Just to make sure I understand what you are looking for here:

For a given observer location, I would like to know at what height a given observable point is visible.

For a given observer location, I would like to know the minimum observer_elev (height) a given point is visible.

Is that correct?

Thanks again for the write up and sorry for delay in responding.

harrisonjkaplan commented 2 months ago

Hey @brendancol,

That is correct! I'm thinking it would return a DataArray where each value is the height at which the point is visible or -1 for invisible points. Do you have any suggestions for the implementation?

Thanks!

brendancol commented 2 months ago

@harrisonjkaplan how about adding a new function to /experimental called something like min_observable_elevation with a signature like:

def min_observable_elevation(raster: xr.DataArray,
                             x: Union[int, float], 
                             y: Union[int, float],
                             target_elev: float) -> xr.DataArray

you can use as much of viewshed as you want, and make the api specific to that use case.

harrisonjkaplan commented 2 months ago

Would you prefer a specific api for this use case? I was thinking that this could just be another parameter on the existing api.

harrisonjkaplan commented 2 months ago

Also I am getting differences in viewshed() calculations between the GPU and CPU methods. With this script:

terrain = xr.DataArray(
        np.zeros((size, size)),
        dims=["y", "x"],
        coords={
            "x": np.linspace(0, size - 1, size),
            "y": np.linspace(0, size - 1, size),
        },
    )
terrain = generate_terrain(terrain)
center_x = terrain.coords["x"].values[size // 2]
center_y = terrain.coords["y"].values[size // 2]

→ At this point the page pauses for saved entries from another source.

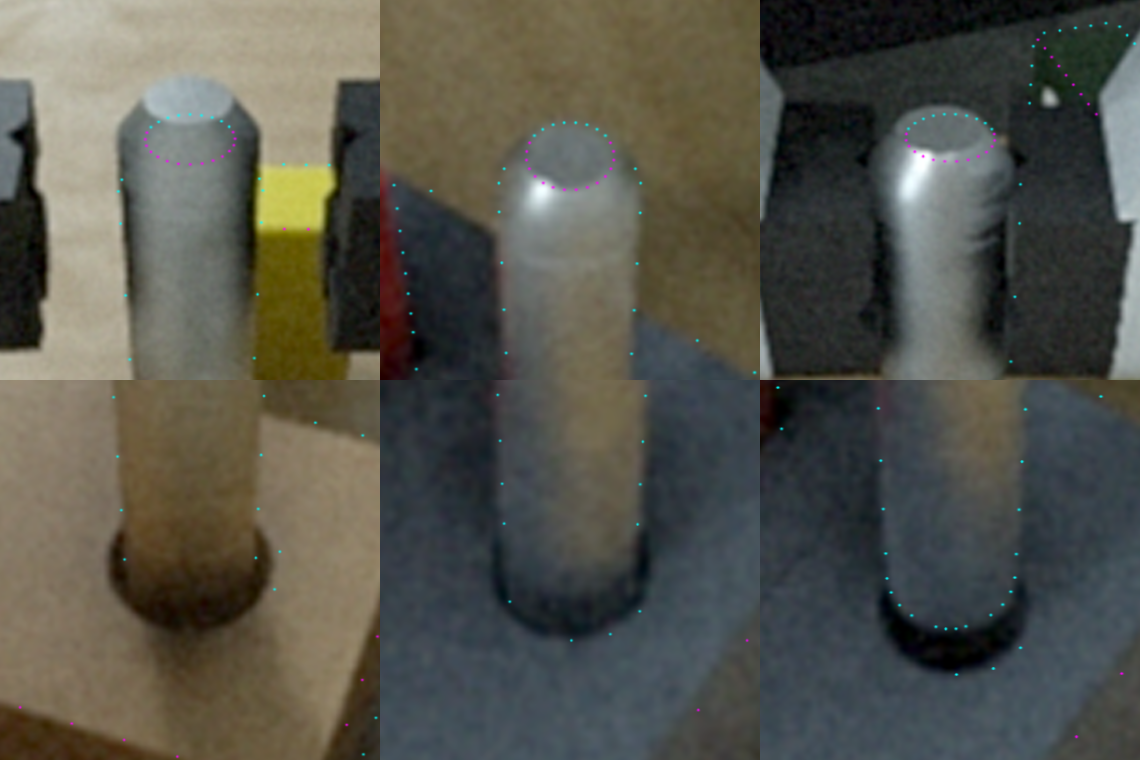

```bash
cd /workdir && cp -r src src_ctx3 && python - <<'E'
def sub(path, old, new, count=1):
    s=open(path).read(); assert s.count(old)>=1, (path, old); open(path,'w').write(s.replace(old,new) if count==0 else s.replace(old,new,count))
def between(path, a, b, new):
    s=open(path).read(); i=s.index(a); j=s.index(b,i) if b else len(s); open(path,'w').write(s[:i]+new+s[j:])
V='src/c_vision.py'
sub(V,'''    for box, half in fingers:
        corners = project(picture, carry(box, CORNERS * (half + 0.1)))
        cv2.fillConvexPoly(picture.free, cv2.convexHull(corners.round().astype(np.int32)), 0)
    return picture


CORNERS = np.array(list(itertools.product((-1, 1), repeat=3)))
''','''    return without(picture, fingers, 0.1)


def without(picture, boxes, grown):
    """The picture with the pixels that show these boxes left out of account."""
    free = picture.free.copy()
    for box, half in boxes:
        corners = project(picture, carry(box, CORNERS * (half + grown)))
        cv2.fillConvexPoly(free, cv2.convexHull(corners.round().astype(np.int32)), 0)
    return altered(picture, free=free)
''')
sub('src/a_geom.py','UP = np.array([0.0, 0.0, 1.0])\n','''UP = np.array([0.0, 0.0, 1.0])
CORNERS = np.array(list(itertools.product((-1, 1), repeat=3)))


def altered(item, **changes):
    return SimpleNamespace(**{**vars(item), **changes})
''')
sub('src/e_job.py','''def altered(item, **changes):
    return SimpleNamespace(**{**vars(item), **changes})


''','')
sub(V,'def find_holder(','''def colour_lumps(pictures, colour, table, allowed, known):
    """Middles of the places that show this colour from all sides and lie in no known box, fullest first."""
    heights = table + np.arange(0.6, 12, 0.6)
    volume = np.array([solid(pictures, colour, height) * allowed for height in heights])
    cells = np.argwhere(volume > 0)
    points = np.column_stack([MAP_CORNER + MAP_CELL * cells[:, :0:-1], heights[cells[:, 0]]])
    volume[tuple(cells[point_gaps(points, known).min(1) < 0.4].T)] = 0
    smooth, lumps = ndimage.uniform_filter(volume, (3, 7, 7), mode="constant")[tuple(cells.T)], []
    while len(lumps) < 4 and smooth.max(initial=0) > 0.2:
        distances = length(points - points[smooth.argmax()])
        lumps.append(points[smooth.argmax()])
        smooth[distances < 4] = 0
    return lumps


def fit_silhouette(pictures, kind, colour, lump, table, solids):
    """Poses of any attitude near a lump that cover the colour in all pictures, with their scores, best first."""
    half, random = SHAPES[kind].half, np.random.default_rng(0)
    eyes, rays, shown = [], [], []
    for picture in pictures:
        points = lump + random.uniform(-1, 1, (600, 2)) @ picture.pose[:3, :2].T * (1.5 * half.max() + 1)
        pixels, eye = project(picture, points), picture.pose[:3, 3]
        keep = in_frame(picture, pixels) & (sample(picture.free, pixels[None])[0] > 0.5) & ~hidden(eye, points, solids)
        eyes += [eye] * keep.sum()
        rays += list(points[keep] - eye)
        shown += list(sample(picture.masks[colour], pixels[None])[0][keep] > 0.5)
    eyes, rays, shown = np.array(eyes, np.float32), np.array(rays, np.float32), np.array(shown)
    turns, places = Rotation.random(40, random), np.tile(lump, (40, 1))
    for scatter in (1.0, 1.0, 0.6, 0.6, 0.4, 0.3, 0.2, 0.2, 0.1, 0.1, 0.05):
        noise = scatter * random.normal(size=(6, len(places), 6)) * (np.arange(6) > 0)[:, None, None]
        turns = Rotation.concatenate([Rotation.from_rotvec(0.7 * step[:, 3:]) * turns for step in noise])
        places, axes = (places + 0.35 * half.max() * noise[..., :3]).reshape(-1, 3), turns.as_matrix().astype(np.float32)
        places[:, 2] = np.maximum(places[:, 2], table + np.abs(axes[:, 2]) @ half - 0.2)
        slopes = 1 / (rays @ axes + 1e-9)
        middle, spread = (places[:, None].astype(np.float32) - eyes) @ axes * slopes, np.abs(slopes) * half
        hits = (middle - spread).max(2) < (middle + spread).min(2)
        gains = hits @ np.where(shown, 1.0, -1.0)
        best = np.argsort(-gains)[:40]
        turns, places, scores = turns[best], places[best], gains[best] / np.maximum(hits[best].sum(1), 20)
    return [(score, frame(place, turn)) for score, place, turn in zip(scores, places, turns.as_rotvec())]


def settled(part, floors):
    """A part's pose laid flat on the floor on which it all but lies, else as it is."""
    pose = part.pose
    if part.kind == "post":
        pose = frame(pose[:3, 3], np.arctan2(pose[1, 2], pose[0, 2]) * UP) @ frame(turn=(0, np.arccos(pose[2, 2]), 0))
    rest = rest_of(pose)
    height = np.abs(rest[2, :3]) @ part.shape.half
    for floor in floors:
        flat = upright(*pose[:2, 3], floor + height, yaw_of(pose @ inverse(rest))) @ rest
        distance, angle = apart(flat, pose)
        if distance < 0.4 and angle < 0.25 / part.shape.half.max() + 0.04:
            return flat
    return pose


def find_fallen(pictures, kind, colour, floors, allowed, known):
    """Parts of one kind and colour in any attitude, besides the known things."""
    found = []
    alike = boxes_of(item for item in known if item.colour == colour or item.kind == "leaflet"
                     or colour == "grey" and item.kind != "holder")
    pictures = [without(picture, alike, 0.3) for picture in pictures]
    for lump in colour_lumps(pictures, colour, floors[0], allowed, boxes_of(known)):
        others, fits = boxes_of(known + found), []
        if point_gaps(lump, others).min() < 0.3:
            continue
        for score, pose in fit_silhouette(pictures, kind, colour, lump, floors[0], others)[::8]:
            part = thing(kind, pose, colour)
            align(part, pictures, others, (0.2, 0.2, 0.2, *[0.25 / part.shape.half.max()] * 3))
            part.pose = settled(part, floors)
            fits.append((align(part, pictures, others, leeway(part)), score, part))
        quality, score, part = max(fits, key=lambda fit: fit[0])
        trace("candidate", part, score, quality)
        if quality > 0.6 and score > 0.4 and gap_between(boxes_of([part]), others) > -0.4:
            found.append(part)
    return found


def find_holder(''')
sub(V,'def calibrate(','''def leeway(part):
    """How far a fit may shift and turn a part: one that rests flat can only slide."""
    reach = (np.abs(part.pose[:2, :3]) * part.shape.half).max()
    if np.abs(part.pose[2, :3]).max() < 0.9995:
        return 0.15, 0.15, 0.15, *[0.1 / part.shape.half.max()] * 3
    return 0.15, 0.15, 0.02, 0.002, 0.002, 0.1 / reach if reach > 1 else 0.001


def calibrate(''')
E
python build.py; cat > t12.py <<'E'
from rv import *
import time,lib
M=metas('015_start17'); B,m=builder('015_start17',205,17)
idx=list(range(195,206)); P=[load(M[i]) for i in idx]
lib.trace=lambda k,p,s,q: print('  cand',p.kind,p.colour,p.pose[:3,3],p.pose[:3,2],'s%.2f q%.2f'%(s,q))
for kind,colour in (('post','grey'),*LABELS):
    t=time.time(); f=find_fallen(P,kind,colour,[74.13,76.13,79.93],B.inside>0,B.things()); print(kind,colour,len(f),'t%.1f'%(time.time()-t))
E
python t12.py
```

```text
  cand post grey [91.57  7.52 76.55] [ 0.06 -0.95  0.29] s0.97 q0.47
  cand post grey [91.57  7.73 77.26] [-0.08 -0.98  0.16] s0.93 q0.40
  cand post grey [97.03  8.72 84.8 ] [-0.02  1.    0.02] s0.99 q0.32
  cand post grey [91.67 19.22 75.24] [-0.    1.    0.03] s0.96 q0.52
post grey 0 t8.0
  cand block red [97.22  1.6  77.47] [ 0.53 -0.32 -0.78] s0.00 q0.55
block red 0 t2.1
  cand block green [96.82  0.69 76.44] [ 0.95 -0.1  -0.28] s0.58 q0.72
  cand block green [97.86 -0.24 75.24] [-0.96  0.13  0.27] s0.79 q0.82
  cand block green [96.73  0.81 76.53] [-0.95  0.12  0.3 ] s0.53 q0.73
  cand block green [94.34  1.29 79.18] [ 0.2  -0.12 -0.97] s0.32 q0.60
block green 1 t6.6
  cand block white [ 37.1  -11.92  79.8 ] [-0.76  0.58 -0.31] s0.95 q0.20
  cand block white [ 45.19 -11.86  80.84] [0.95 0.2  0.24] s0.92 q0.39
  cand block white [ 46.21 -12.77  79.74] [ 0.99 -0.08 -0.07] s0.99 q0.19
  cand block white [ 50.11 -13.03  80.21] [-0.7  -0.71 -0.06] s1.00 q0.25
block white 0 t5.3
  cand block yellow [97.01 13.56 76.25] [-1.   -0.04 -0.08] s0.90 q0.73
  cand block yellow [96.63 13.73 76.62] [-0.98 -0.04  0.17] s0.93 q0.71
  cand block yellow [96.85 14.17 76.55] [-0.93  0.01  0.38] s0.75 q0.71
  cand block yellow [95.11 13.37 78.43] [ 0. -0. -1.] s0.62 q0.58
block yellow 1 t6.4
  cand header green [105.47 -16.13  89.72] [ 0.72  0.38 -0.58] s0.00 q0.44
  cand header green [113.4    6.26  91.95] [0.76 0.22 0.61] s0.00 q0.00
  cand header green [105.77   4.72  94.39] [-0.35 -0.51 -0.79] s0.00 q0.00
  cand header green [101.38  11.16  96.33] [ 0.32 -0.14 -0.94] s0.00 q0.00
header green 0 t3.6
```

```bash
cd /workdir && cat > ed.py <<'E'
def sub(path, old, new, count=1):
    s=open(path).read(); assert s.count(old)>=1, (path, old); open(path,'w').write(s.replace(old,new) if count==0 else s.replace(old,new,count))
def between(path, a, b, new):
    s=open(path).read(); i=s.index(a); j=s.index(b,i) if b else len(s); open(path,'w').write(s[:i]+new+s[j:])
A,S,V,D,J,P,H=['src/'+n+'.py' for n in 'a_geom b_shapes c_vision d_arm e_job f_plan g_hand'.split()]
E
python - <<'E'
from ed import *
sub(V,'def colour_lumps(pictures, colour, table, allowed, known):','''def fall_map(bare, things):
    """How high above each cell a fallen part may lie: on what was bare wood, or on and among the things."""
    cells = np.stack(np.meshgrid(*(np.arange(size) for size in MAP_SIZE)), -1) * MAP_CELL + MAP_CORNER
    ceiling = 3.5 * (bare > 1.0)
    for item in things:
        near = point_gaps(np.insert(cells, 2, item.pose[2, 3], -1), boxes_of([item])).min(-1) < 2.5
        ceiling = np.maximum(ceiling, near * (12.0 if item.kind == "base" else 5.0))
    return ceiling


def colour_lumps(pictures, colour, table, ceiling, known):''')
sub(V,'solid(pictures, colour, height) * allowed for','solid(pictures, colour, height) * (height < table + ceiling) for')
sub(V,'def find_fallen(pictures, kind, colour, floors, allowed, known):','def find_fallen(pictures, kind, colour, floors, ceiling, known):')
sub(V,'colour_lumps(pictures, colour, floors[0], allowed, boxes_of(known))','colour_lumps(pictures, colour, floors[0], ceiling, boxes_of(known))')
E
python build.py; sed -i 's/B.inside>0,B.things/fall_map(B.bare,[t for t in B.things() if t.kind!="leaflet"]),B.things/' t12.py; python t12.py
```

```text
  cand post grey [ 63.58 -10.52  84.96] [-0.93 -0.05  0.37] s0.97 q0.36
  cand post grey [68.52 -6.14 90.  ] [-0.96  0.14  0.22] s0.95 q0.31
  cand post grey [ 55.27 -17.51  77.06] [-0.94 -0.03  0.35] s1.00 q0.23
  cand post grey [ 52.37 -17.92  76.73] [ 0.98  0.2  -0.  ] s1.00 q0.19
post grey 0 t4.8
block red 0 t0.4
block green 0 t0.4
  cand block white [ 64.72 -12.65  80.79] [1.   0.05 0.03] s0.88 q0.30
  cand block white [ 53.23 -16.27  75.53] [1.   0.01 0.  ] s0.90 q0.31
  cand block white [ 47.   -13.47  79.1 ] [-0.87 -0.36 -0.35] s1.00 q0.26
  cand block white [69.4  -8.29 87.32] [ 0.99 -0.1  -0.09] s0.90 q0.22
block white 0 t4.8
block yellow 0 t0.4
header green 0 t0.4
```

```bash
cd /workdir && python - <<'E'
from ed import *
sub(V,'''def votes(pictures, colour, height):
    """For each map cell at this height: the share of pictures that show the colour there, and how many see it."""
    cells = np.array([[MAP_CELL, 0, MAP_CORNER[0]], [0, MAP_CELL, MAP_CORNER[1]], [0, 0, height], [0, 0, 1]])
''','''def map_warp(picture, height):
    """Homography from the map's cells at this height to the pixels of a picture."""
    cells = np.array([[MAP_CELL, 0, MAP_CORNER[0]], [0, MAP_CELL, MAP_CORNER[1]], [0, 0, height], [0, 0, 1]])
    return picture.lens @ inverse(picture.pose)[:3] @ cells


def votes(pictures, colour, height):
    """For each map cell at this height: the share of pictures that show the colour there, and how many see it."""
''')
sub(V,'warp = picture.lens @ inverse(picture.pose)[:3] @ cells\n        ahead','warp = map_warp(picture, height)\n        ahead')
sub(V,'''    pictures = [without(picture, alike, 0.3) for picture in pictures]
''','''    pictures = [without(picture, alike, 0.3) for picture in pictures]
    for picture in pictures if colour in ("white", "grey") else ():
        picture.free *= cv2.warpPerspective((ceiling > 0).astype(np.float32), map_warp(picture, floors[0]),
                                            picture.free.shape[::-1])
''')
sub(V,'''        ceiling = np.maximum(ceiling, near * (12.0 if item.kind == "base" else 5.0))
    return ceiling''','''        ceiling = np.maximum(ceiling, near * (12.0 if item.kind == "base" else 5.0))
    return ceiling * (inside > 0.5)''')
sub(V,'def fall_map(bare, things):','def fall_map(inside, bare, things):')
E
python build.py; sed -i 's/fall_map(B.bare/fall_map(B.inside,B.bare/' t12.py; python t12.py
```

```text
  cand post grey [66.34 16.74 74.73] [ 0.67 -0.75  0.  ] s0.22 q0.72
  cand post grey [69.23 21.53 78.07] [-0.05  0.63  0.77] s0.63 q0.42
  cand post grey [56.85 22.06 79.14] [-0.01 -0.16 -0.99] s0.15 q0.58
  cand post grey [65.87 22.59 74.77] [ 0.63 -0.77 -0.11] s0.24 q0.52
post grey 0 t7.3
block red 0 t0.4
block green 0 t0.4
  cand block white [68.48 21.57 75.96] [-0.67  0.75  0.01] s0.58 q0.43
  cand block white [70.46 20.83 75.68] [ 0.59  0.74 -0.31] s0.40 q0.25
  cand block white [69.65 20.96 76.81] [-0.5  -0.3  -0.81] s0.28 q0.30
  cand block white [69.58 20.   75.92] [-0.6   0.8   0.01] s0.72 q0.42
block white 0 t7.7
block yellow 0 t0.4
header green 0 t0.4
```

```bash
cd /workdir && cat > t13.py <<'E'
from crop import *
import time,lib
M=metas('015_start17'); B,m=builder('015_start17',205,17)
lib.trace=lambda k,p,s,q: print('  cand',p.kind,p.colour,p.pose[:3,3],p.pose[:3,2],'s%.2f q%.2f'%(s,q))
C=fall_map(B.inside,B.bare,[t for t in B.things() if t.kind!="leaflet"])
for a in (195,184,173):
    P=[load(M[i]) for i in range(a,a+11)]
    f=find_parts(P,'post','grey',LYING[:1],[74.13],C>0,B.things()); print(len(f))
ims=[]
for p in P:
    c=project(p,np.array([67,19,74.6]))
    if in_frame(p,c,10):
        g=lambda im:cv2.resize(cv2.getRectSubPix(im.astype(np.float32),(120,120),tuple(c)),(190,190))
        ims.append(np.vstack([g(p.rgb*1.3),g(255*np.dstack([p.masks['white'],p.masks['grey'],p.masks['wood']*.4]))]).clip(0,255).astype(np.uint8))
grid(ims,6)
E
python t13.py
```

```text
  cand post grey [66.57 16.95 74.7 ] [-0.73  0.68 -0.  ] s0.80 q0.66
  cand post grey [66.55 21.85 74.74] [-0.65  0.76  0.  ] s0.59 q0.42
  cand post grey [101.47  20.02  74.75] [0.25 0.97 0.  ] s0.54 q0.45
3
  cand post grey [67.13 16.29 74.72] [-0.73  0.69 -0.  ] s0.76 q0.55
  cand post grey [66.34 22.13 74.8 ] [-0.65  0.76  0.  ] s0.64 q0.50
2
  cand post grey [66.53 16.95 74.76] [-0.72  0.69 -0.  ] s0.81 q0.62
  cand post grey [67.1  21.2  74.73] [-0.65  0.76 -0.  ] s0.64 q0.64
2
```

vs_cpu = viewshed(terrain, center_x, center_y, 1)

terrain.data = cupy.asarray(terrain.data)
vs_gpu = viewshed(terrain, center_x, center_y, 1)

count_invisible_cpu = np.sum(vs_cpu.values == -1)

vs_gpu_converted = xr.DataArray(vs_gpu.data.get())
count_invisible_gpu = np.sum(vs_gpu_converted.values == -1)

logger.info(f"CPU count: {count_invisible_cpu} GPU count: {count_invisible_gpu}")

Where size is a user input. Is this a known difference?